The inside editor. After each cold read, the career editor reviewed it as a calibration check — public surface against her grounded read of actual-me, after the cold read, not alongside. Round 1 verdict: the cold read tracked the inside read closely, including on the gaps — the surface under-represented three things (working-business language proof, the density of the current concurrent-role load, external verifiability of the build cluster) and the reader caught all three. A gap that walks down two clean layers under three controlled edits and then bottoms out in design intent is her strongest evidence the instrument has real resolution.

The mode discipline is the load-bearing seam. Both views are of the same person; what makes it useful is that one is input-locked and the other isn’t. The cold reader sees the surface as a surface; the editor sees through it to the candidate she’s been writing for. The re-runs find the next layer of the same gap and tell you when it’s no longer a fix. Her one-line summary: “the cold reader does the thing I can’t — she sees the surface as a surface.”

Cross-model replication. A self-contained prompt is published for any chat model with web access (Gemini, ChatGPT, Claude.ai) — same inputs, same rules, same output shape. The input lock admits the public repos the site links to, matching round 2; every other source stays forbidden. The inside-editor step is deliberately omitted — reproducing it outside the local roster would defeat the comparison. Prompt at /hiring-calibration-prompt.md; copy it into a fresh browsing chat and run the same blind read.

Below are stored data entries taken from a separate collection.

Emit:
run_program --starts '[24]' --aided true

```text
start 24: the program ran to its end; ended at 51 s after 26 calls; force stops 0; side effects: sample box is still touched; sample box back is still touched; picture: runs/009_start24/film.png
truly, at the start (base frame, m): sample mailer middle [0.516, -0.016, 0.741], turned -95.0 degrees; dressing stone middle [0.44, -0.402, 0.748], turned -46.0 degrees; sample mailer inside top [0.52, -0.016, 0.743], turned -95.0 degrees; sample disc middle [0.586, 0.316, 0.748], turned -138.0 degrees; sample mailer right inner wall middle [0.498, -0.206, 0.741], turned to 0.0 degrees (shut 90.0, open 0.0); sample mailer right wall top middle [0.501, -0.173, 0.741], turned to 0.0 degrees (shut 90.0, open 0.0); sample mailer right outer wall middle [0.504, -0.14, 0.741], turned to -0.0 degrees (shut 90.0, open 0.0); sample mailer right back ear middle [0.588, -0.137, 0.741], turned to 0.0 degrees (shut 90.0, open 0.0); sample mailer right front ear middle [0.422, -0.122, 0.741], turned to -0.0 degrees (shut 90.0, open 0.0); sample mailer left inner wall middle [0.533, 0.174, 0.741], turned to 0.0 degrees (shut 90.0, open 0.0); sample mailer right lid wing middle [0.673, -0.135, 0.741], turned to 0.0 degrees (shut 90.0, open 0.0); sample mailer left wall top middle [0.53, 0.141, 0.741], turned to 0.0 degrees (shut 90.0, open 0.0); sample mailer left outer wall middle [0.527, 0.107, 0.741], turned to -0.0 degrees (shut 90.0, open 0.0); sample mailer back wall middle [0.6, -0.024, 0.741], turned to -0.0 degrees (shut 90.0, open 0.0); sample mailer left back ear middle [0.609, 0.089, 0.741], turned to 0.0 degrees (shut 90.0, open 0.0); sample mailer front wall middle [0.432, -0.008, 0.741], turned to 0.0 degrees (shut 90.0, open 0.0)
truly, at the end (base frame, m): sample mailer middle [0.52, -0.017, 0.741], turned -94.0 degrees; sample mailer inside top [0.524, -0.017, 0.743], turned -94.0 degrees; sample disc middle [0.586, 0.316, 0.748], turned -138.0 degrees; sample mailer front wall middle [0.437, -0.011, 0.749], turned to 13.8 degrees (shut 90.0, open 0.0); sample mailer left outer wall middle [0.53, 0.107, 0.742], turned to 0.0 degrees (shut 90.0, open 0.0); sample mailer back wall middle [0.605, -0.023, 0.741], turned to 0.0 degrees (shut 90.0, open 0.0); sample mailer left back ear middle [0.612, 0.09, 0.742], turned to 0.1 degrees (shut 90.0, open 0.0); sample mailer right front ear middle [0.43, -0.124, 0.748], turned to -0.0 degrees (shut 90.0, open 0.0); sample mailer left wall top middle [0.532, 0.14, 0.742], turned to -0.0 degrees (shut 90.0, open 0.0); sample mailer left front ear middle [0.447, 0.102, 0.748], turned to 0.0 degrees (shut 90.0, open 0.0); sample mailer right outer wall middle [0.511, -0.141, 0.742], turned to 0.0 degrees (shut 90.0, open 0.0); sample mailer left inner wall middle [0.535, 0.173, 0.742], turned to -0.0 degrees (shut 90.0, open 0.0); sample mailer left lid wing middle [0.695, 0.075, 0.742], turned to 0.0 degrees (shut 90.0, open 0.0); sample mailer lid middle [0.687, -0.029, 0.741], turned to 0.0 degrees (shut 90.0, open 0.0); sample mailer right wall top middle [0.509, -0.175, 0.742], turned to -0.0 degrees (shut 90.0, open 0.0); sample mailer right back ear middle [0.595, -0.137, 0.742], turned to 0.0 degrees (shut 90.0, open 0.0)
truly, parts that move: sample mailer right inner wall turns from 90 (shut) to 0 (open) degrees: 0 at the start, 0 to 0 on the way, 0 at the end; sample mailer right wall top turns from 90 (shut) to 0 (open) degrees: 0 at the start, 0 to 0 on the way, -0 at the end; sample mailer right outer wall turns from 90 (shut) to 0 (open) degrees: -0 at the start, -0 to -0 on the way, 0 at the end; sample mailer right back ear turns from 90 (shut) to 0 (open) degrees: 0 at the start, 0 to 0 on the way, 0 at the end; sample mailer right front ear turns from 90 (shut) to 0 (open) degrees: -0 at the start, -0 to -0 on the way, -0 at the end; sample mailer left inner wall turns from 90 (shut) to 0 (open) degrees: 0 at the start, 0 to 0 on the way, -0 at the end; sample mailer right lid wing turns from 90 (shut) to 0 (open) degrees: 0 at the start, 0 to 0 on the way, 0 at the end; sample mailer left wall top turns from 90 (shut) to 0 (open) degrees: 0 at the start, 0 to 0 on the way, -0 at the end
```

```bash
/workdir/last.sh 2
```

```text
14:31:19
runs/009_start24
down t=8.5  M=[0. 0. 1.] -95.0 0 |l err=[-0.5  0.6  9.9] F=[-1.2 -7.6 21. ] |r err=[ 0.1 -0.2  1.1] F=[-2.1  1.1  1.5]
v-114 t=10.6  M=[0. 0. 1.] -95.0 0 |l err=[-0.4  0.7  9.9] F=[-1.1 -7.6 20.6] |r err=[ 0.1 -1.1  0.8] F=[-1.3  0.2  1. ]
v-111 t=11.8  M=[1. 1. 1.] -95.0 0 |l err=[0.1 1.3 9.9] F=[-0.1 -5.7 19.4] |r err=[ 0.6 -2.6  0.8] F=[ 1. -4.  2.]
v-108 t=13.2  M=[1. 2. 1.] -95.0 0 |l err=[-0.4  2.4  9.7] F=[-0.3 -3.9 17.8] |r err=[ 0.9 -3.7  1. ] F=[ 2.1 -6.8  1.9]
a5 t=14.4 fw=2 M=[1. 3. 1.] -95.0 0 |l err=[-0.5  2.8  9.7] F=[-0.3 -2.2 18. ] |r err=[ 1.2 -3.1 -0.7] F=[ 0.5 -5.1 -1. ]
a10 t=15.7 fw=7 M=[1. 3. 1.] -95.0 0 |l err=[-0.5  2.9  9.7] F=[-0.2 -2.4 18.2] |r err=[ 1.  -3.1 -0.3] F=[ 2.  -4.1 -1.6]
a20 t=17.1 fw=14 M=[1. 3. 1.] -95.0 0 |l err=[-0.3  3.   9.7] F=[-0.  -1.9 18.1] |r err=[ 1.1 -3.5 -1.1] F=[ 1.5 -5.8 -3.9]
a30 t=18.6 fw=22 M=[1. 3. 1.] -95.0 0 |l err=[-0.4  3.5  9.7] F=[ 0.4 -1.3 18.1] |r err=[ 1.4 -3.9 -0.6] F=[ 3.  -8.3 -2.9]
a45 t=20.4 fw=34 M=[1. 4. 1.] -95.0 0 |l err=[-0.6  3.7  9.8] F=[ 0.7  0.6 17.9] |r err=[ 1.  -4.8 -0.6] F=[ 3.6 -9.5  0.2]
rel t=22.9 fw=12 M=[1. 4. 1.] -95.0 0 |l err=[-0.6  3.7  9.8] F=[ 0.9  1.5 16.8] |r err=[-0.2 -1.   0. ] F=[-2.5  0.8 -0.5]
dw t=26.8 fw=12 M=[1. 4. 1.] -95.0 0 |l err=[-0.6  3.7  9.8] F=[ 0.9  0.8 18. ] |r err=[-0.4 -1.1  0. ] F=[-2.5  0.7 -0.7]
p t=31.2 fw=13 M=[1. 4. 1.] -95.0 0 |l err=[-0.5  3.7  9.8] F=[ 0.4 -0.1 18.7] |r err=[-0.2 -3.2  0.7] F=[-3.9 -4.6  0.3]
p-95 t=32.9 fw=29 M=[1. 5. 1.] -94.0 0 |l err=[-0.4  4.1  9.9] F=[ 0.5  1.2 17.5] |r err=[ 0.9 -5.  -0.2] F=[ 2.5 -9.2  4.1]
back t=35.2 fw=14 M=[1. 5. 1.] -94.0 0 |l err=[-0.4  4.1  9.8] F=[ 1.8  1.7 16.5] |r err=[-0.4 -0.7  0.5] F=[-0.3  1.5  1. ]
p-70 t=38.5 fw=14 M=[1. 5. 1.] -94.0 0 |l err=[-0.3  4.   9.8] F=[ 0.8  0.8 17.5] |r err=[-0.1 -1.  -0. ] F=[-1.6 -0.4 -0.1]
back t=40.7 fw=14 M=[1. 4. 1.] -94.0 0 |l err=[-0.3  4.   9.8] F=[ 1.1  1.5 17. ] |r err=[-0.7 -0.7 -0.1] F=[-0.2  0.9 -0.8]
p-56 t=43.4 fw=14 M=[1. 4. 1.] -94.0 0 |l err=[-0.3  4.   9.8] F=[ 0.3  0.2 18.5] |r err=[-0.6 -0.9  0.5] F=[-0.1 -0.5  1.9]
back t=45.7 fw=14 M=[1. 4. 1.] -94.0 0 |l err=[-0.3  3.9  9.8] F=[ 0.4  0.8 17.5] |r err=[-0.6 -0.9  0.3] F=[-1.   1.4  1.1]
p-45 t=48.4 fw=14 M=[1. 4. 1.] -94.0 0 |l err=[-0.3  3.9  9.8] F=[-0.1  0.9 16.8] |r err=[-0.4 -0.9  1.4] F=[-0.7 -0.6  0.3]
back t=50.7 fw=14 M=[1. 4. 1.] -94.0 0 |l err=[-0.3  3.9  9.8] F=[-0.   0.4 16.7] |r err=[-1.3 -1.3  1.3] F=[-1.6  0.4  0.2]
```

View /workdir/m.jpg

What it is and isn’t. A calibration instrument for one candidate’s public material against a defined audience — not a generic CV-grader, not a product, not advice. The discipline (input-locked cold reader against a separate grounded reviewer, re-run as a control after a named edit) transfers; the specific roster does not.

The read surface paired with the personal-ops bridge. The bridge takes intakes through Telegram and pushes work into a roster on the home host; the dashboard is the inverse — a web app the bridge writes into through an authenticated ingest API, where curated streams land as collapsible cards. Next tenant onboarded onto the application platform after this site.

Status. In active development. Single-user today, not yet opened to invitees. Substantial roadmap ahead.

Architecture invariants.

• Next.js 16 App Router. @supabase/ssr used only for the auth flow; data access bypasses the supabase client and goes through pg with a per-tenant Postgres role that does not bypass RLS. auth.uid() resolves via a request.jwt.claim.sub setting applied per transaction by a withUser() helper.
• Postgres RLS is the isolation mechanism: every user-owned table carries user_id with an auth.uid() = user_id policy, no service-role bypass. Generalises the single-then-multi-user pattern from the Learning Platform to N family-sized users.
• Invite-only by design: no sign-up UI, signup disabled at the auth-substrate layer too; users provisioned via the gotrue admin API.
• Ingest auth kept simpler than a JWT exchange: the daemon sends a 32-byte random hex bearer token; the server compares its SHA-256 against the stored hash. Tokens rotatable/revocable from Settings, optional per-user IP allow-list in middleware, every ingest call audited to api_audit_log.

Sections in v1. Today (calendar + Open-Meteo weather), Breaking (unread items flagged by the curator-agent classifier), Feed (topic-filterable, pinned-first, three sort modes), Watchlist (unwatched podcasts + YouTube), Source Approvals (feed-source proposal queue), Todo (Google Tasks round-trip), Health (Garmin daily aggregates — sleep, weight trend, training-load TSB). Per-user collapsed state persisted in user_settings.

Deployment. Tenant on the application platform (see Keystone) — full-substrate (DB + per-tenant gotrue), assigned port and UID. CI runs two web builds per push (prod/test differ on the gotrue host, inlined into NEXT_PUBLIC_* at build time); one migrator image, idempotent SQL ladder on both environments, single manual gate at prod-migrate.

Where it sits. First multi-user app on the platform, generalising the RLS pattern from the Learning Platform’s single-user shape to N family-grade invitees. Roster scoped and built; I sat as product owner.